Chris is at the computer in the living room. I have the laptop with me in our huge bed.
I had strange dreams last night of werewolves, hot cars parked in the sun, and a lean, confident old lady who borrowed a blue mountain bike.
In less than half an hour I will be thirty-two years old. I am not gawkily slumbering through high school in poorly-fitting vintage ensembles. I am not lugging around a backpack of filthy clothes while gamely climbing to the highest vantage point of a city in a country I am visiting for the first time. I am not a student in Jerusalem or Montreal, attending potluck dinner parties with the pervasive three-bean salad and using the word "lover" without sufficient irony. I am also not just entering the workforce and going dancing on weekends in ironic t-shirts and returning to an apartment with roommates who are not my friends.

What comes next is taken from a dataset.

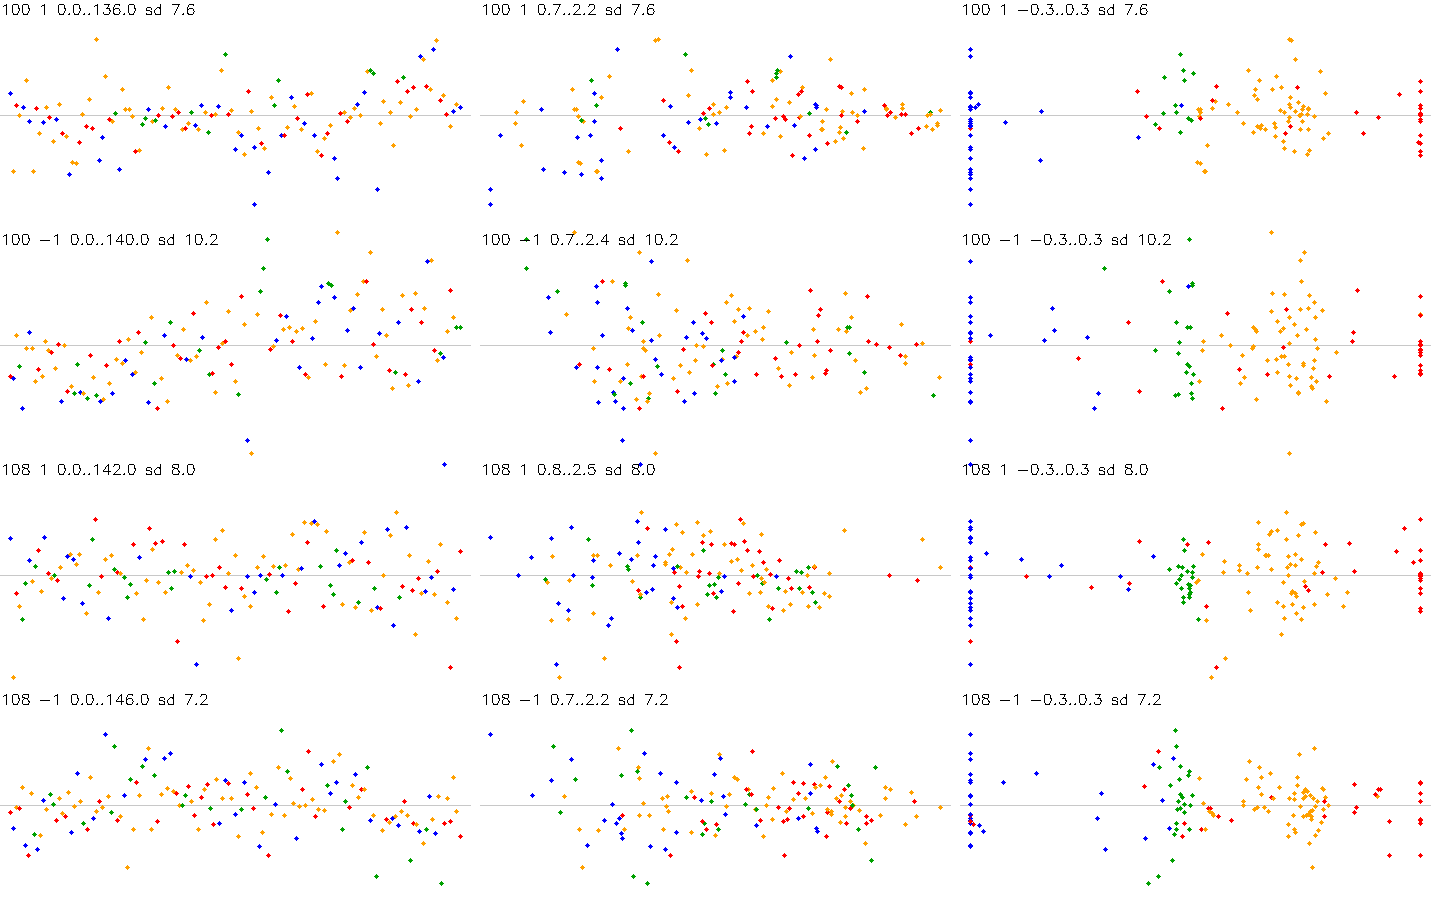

When does the switch happen from young to old, and do you notice when it occurs? I try to imagine how I would see myself - as a kid, a teen, a university student - if I were I to spy me walking down the street at 32. And I fear that judgement : mostly, these days, when I get dressed, I think of comfort over concept. I try to moisturize, though I don't buy into that wacky anti-aging cream. Mostly, when I dance, it is in my apartment.
I have probably written this before. In fact, I am sure I have. But those people I aspired to be at different times in my life- they don't make sense at all anymore. And I think that every passage of time reflected on involves re-imagining the person you want to be.
I was talking to Sarah around Xmas about how we never go out the way we used to with into the late-night with the urge to be part of the zeitgeist. And while we are happy reading in bed next to the object of our affection, there is some sort of guilt. To who, though? We both decided that it was our future selves.
So 32. I am surrounded by so much love and goodness. I am lucky in more ways than I can articulate. So I think I will tell my past and future selves to (respectfully and lovingly) shut up for a day and enjoy the cake.